Pursuant to article 126-bis of Legislative Decree no. 58 of 24 February 1998, as amended ("TUF"), shareholders who, individually or jointly, represent at least one fortieth of the share capital can request, within 10 days of the publication of this notice of call (in other words by 25 September 2017), the addition of items on the agenda, indicating in the request the additional topics they propose, or submit proposals for resolutions on matters already on the agenda. The request must be submitted in writing by the proposing shareholders, together with suitable documentation attesting ownership of the shares issued by a qualified intermediary in accordance with its accounting records, by way of recorded mail sent to the address of the Company in Cavriago, Corte Tegge (Reggio Emilia), via Nobel 2/4 to the attention of the investor relator or through certified email to the following certified email address [email protected]. Within said term and by way of the same procedures, the proposing shareholders must also send to the Board of Directors a report on the items they propose to be discussed or on the additional proposals presented on the items already on the agenda.
The request to add further items to the agenda is not allowed for the topics on which the shareholders' meeting resolves, in accordance with law, upon proposal of the directors or on the basis of a project or a report drawn up by them, other than those under article 125-ter, paragraph 1, of the TUF.
Notice will be given of any additions to the list of items on the agenda or submission of new proposed resolution in addition to any reports prepared by the proposing shareholders in the same manner prescribed for the publication of this notice of call at least 15 days prior to the date set for the shareholders' meeting.
The persons who may intervene in the shareholders' meetings are those persons who, pursuant to art. 83-sexies of the TUF, meet the requirements for taking part in the shareholders' meeting and exercising the right to vote in relation to whom the Company received the notice issued by a qualified intermediary pursuant to the applicable rules attesting the ownership of the shares on the basis of its accounting records relating to the time limit of the accounting date of the seventh day on which the market is open prior to the date of the shareholders' meeting (in other words 6 October 2017). Those who became owners of shares after 6 October 2017 will not have the right to take part in or vote at the shareholders' meeting. The notice from the qualified intermediary must be received by the Company within the time limit of the accounting date of the third day on which the market is open prior to the date of the shareholders' meeting (in other words 12 October 2017) or in any case by the start of the shareholders' meeting.
Those who have the right to intervene in the shareholders' meeting may be represented in the manner provided for by the law and the rules currently in force.
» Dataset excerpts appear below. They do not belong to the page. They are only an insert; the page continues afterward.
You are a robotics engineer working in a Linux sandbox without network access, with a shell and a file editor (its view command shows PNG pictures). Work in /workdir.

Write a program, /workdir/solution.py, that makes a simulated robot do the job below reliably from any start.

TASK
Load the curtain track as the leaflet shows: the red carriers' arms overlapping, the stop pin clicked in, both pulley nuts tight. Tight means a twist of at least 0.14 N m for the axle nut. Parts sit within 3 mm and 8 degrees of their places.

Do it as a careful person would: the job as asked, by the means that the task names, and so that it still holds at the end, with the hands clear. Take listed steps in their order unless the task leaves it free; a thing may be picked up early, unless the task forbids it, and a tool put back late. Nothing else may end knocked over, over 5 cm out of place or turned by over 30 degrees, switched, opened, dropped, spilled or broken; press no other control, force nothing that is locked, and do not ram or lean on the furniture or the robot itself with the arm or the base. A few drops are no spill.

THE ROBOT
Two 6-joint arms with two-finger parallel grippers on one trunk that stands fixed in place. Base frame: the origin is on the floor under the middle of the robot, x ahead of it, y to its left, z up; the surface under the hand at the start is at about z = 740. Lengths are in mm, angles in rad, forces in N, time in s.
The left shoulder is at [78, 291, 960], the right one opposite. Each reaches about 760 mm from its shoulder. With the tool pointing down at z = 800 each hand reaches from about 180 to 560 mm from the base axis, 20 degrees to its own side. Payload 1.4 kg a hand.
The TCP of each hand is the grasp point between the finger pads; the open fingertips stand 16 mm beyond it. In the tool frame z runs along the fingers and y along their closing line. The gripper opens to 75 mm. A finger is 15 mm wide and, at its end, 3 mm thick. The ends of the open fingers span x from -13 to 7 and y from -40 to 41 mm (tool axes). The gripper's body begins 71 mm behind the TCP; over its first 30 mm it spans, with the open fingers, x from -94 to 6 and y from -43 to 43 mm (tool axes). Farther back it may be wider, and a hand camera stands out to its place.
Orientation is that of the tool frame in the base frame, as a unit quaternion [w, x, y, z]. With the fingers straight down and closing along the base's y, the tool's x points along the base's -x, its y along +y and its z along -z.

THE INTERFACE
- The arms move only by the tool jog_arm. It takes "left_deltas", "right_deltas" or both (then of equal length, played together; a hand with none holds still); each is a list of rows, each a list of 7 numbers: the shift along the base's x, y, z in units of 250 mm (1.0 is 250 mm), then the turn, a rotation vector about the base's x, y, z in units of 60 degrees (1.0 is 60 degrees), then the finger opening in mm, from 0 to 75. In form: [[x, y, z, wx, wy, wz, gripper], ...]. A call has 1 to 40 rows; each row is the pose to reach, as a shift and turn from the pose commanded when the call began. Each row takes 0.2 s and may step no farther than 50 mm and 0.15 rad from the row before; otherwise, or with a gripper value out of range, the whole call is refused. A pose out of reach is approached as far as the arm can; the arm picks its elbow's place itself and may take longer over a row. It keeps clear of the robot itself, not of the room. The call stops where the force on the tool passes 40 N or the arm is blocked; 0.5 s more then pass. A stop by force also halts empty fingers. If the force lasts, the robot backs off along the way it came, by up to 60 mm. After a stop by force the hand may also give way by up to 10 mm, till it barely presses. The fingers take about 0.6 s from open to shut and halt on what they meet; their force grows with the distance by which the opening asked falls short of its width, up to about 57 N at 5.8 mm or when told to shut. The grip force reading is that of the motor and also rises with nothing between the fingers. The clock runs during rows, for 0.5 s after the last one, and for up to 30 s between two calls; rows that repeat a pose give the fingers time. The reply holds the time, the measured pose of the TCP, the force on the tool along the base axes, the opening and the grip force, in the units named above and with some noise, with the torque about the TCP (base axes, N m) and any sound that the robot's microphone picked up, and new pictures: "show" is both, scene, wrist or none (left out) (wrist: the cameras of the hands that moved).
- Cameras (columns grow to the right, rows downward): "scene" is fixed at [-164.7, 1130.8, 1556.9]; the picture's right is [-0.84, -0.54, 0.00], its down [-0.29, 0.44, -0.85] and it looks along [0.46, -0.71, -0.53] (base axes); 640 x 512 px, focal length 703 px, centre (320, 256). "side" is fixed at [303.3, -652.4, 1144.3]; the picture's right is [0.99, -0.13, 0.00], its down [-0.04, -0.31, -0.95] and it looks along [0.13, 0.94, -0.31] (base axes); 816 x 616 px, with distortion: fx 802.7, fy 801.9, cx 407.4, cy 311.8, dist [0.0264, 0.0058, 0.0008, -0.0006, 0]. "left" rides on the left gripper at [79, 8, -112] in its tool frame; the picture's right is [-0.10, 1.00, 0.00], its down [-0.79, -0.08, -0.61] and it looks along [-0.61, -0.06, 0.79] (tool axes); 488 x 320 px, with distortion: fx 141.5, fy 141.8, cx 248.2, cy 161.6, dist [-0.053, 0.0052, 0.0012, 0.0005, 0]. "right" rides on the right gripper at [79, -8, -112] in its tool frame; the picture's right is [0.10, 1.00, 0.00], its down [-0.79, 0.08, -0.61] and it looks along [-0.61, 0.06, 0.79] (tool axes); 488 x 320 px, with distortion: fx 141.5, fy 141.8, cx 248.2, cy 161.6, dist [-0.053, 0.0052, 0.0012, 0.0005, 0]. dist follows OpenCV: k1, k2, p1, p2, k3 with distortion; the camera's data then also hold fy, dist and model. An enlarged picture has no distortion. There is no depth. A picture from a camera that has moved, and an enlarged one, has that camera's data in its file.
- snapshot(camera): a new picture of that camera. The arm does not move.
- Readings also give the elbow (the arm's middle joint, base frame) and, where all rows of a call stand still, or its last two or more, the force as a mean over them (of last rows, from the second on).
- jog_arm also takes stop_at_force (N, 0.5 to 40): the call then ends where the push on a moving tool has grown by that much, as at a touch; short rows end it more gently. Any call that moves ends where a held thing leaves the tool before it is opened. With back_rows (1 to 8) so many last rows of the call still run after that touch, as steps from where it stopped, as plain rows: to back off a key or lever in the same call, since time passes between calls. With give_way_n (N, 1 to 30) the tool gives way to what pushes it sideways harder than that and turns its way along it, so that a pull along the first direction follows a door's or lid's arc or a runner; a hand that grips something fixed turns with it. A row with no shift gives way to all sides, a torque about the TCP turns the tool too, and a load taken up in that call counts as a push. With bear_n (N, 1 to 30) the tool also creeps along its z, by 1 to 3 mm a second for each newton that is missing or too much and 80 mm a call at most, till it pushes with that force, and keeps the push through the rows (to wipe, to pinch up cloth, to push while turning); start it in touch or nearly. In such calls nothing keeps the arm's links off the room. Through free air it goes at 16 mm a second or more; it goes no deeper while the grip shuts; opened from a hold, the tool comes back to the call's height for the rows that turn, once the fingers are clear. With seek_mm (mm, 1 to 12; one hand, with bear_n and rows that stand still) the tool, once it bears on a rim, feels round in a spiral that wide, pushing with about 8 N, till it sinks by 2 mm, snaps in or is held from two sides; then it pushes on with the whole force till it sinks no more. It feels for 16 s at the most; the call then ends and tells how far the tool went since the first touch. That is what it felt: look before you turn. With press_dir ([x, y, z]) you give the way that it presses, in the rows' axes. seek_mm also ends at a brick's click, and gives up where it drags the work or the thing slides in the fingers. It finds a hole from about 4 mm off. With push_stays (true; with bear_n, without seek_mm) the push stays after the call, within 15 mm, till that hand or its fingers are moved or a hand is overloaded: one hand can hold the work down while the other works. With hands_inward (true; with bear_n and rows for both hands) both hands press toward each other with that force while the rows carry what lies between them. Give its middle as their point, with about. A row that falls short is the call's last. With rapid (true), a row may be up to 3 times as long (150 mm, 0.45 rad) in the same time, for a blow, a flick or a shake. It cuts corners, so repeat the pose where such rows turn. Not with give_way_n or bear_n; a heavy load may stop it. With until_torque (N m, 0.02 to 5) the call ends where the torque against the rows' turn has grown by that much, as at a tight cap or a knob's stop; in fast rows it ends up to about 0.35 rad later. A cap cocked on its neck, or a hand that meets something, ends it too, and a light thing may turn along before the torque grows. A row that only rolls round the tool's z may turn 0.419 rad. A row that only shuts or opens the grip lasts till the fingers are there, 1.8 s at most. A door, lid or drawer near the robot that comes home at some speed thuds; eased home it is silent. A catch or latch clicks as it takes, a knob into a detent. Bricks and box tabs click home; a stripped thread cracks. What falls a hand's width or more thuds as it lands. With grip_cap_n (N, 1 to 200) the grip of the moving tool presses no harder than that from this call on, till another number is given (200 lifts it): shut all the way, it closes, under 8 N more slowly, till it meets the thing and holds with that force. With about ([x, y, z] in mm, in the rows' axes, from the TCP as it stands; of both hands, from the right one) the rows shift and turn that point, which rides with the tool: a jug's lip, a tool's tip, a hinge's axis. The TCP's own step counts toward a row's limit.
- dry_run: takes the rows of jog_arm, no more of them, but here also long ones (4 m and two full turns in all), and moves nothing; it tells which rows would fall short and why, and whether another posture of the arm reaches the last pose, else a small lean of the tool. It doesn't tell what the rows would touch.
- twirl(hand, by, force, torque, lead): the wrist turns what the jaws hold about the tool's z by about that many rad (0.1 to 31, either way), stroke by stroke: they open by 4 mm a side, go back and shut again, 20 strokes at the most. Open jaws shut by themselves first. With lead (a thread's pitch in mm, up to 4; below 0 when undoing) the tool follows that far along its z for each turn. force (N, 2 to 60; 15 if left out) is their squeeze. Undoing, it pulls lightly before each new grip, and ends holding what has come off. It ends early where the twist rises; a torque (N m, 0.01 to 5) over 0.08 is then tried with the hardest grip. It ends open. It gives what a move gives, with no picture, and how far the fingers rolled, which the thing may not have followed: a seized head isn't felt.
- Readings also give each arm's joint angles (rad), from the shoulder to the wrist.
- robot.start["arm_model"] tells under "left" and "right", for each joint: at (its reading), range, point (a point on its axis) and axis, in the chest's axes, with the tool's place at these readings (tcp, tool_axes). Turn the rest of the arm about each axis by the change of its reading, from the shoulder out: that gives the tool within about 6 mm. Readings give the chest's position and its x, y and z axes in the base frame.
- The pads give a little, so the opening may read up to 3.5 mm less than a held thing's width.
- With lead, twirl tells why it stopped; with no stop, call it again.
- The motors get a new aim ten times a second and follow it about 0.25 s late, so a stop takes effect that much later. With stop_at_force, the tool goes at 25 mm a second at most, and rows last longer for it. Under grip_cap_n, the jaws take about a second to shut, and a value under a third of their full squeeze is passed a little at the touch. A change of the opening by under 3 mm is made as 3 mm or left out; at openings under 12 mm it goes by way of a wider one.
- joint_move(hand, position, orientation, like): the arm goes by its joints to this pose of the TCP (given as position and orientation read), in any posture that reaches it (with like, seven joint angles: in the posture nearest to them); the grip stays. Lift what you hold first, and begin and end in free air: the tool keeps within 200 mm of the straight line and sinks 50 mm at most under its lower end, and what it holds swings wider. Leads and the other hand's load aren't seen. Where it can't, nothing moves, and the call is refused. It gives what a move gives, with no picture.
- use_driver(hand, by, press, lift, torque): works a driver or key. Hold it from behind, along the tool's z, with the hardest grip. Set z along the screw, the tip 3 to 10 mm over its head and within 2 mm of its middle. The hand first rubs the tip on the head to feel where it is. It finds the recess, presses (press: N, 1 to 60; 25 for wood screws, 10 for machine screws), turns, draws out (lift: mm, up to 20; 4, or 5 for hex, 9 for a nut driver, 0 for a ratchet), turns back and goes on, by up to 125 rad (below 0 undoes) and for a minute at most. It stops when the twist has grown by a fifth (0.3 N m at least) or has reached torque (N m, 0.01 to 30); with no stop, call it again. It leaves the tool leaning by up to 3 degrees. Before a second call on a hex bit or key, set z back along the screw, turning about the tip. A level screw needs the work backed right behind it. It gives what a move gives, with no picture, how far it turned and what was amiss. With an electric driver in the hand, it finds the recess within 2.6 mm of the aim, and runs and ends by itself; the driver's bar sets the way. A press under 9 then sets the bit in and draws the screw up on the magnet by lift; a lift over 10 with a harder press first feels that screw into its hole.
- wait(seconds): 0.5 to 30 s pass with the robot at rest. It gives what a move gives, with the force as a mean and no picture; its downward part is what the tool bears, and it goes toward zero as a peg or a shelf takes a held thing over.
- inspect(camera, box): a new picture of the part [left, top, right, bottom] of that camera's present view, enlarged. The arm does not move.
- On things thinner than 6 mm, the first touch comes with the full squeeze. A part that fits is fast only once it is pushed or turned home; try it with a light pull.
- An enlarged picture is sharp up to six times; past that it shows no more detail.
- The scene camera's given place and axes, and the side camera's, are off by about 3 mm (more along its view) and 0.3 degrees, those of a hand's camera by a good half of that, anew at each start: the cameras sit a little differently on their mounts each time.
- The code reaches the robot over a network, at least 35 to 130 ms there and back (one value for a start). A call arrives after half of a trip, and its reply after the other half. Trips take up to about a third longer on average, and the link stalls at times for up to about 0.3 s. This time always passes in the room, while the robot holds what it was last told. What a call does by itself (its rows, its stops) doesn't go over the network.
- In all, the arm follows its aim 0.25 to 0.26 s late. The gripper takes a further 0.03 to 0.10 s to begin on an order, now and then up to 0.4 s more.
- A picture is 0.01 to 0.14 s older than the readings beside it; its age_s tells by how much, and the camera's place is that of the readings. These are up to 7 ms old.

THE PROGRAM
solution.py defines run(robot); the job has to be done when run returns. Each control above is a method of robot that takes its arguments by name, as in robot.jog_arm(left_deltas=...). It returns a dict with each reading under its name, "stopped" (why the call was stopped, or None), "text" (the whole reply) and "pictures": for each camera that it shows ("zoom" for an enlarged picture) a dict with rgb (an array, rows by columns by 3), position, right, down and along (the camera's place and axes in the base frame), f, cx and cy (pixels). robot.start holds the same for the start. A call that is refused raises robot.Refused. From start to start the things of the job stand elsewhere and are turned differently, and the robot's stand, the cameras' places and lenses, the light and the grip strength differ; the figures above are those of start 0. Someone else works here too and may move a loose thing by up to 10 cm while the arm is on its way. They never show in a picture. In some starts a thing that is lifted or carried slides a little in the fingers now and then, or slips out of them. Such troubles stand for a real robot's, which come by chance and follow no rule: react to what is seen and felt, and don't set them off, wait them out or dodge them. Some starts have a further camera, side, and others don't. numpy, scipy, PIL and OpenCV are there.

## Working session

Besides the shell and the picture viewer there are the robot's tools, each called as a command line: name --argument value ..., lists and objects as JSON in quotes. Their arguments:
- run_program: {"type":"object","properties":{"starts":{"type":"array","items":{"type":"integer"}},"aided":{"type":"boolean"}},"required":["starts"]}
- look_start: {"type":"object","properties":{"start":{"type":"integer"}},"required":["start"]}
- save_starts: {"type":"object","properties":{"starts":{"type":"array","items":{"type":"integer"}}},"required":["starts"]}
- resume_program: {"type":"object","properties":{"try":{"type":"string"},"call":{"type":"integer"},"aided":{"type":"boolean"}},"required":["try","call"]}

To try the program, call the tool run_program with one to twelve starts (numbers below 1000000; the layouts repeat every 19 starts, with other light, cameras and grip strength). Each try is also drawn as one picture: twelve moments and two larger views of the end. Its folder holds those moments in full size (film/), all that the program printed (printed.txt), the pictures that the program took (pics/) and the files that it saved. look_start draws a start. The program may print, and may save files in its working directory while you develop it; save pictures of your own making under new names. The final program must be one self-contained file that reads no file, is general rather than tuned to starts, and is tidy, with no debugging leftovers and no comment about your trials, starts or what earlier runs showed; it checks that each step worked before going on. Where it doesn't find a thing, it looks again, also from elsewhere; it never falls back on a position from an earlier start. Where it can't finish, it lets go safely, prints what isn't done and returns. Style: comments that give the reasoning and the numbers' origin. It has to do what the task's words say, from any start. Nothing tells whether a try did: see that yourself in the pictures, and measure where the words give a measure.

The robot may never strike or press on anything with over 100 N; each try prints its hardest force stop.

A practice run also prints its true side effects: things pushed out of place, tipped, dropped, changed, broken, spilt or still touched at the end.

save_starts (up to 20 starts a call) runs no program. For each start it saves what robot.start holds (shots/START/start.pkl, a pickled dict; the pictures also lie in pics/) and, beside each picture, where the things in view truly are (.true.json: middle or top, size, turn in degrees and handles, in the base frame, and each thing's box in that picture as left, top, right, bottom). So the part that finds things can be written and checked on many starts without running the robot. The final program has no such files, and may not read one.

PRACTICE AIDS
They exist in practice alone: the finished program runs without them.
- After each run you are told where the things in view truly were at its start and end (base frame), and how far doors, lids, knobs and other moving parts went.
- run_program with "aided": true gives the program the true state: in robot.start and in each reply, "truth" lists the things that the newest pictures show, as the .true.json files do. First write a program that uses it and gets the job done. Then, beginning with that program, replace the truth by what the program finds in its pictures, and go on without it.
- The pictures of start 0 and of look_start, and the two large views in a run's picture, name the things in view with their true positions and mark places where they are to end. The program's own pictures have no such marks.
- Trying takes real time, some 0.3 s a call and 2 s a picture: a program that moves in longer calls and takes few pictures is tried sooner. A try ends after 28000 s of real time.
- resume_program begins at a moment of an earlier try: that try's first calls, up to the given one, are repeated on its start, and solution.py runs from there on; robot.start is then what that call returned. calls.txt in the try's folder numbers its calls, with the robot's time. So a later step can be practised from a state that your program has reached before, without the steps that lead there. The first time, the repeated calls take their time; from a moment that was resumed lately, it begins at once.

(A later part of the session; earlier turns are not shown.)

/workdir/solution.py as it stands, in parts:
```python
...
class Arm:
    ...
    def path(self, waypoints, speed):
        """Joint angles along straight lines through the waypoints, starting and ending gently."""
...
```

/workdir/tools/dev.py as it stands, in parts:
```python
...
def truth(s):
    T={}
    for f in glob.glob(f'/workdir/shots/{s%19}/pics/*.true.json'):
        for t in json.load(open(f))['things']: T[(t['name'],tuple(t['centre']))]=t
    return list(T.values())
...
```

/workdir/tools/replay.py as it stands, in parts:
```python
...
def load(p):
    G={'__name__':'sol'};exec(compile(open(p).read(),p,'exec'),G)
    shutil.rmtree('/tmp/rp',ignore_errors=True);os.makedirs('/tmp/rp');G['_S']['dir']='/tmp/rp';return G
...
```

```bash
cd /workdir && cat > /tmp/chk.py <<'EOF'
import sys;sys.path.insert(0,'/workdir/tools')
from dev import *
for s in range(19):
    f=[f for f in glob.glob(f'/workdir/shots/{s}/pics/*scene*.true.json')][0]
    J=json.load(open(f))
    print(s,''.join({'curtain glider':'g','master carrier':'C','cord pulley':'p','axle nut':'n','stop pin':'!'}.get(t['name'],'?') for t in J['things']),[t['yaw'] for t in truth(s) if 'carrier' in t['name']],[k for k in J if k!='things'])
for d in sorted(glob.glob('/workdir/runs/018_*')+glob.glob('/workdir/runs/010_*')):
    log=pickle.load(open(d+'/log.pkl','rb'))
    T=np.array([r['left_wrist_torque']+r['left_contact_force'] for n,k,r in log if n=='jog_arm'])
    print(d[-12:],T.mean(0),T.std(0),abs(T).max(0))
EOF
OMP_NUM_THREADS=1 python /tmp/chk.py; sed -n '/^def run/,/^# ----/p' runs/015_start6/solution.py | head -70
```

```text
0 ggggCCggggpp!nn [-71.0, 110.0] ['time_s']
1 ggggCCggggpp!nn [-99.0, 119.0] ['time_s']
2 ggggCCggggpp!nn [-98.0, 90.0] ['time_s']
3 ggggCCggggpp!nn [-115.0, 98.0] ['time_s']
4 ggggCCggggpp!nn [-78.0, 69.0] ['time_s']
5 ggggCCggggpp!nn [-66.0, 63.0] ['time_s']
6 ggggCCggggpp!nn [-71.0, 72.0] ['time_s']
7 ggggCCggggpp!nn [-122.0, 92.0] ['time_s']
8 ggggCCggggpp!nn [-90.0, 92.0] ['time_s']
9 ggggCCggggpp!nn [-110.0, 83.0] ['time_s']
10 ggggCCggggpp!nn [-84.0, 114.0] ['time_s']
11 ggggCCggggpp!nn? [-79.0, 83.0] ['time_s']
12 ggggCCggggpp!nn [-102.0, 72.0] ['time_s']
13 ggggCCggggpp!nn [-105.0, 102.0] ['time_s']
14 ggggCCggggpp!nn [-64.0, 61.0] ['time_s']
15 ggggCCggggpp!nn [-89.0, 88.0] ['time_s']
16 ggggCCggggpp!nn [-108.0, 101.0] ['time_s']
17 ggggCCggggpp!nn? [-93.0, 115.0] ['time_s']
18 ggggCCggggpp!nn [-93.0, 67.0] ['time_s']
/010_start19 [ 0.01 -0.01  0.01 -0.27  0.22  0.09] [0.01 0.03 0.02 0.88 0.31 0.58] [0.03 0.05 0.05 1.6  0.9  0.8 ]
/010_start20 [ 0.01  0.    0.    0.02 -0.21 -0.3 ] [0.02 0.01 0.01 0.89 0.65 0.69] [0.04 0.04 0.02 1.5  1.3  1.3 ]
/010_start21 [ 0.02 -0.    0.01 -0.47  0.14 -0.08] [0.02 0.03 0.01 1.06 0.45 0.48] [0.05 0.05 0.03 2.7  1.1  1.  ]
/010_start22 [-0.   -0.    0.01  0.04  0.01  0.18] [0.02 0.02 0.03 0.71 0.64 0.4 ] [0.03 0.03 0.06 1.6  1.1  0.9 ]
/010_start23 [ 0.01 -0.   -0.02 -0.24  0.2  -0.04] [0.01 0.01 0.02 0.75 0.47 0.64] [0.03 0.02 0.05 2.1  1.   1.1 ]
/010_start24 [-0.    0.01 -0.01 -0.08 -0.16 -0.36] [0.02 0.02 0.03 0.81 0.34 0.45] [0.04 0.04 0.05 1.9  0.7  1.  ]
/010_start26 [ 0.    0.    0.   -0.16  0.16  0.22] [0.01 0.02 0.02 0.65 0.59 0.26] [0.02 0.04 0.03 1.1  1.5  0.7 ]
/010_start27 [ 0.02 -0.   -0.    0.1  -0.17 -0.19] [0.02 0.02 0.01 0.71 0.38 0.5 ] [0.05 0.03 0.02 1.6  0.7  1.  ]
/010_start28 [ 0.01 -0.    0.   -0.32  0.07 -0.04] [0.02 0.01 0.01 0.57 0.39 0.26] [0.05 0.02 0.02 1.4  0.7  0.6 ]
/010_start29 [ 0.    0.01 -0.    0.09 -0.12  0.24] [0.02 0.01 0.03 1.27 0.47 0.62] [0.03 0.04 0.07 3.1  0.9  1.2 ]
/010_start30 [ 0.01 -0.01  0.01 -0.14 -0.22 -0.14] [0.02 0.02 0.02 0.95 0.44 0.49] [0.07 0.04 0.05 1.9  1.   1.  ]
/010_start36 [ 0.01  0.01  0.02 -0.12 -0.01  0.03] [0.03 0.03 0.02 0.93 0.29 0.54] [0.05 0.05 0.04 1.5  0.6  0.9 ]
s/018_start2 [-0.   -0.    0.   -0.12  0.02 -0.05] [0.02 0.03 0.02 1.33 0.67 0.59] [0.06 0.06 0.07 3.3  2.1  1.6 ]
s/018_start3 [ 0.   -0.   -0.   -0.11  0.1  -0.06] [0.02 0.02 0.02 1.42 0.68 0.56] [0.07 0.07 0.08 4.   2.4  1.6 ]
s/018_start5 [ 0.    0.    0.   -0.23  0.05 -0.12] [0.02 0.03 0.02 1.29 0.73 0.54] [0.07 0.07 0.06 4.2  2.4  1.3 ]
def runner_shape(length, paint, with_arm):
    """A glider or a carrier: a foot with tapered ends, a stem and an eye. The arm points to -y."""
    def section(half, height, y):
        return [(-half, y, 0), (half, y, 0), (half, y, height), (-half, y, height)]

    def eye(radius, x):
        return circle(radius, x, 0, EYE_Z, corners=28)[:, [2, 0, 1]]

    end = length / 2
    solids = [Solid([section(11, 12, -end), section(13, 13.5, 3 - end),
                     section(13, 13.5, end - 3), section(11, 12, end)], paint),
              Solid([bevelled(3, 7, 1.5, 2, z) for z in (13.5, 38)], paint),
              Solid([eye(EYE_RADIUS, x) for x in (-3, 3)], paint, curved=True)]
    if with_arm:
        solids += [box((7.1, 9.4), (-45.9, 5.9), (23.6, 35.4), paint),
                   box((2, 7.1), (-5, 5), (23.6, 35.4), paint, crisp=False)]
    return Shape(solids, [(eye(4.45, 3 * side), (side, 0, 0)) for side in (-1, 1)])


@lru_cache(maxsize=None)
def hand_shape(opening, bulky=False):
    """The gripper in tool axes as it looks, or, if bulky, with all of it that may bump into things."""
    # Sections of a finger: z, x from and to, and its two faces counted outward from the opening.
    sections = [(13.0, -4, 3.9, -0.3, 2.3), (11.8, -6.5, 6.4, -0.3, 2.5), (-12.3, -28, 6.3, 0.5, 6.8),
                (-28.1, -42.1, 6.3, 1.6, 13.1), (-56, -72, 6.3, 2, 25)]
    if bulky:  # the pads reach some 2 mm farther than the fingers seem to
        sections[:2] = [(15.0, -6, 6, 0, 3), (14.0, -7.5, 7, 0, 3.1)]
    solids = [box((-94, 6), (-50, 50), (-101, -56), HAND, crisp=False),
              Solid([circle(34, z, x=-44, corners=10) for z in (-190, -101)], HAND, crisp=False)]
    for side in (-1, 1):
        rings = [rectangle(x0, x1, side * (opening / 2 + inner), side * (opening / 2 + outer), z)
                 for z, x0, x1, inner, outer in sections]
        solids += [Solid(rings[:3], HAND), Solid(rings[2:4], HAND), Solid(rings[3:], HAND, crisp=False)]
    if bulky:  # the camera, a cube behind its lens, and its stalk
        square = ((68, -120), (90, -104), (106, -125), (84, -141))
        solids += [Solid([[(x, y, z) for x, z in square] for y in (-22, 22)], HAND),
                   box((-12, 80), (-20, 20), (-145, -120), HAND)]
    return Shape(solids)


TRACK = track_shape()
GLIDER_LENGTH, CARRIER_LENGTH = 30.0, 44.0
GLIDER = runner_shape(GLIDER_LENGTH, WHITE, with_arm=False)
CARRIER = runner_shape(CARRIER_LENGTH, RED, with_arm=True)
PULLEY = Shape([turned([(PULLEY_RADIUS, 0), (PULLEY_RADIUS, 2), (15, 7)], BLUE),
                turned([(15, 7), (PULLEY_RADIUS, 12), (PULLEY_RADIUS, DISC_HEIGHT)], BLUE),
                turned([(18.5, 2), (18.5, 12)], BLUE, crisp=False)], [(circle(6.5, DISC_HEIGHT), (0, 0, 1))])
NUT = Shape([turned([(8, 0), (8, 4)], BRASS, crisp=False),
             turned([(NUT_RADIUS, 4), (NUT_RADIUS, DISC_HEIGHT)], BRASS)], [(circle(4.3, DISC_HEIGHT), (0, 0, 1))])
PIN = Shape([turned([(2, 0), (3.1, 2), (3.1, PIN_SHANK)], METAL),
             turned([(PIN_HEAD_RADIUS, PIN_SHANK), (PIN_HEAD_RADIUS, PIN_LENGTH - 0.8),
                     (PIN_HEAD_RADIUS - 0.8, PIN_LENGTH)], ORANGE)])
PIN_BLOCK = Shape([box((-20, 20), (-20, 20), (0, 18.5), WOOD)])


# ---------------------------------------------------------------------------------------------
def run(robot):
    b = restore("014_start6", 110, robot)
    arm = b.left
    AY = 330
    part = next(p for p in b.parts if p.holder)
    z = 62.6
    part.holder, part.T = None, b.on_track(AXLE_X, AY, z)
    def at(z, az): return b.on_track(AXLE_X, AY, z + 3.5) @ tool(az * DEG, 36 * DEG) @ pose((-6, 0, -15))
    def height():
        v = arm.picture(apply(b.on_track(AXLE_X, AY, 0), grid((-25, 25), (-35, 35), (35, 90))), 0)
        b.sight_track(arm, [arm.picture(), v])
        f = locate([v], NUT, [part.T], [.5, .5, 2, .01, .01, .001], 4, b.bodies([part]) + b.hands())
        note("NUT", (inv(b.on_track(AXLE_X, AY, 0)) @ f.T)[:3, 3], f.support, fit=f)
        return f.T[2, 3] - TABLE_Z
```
A copy of the proxy form may be obtained from the registered office or the site of the Company at www.landirenzogroup.com/it/, section Investors – Governance – Shareholders' meeting documents 2017 and from qualified intermediaries.
Where the representative delivers or sends to the Company, via certified electronic mail to be sent to the following certified email address [email protected], a copy of the proxy form rather than the original, he/she must attest compliance of the proxy form with the original as well as the identity of the person granting the proxy.
Save as indicated above, under the rules currently in force, the representative must keep the original of the proxy form and store the voting instructions received for one year from the end of the shareholders' meeting.
The proxy may be granted by way of an electronic document signed pursuant to article 21, second paragraph, of Italian Legislative Decree of 7 March 2005, no. 82, as amended, or by any other equivalent document.
Under the by-laws, the Company does not designate a representative for the granting of the proxies by those who have a right to take part in the shareholders' meeting.
According to article 127-ter of the TUF, any person entitled to vote can raise questions on the items on the agenda also prior to the shareholders' meeting provided they do so by the three previous days before the date of the shareholders' meetings (in other words by 14 October 2017), and will receive an answer at the latest during the shareholders' meeting, via certified email to be sent to the following certified email address: [email protected], accompanied by a notice issued by the qualified intermediary attesting the right to exercise a vote. Answers given in paper format placed at the disposal of each of those entitled to vote at the beginning of the shareholders' meeting will be considered to have been provided in the shareholders' meeting.
With regard to the second item on the agenda, it is recalled that, as this is a mere integration of the Board of Statutory Auditors and not an appointment of the entire Board of Statutory Auditors, it will not be implemented on the basis of slates as provided for by the by-laws, as the requireements and the conditions provided for by the by-laws for the application of this procedure do not exist and therefore the shareholders' meeting will resolve with the majorities of law, without prejudice to the minimum requirements in relation to the gender balance.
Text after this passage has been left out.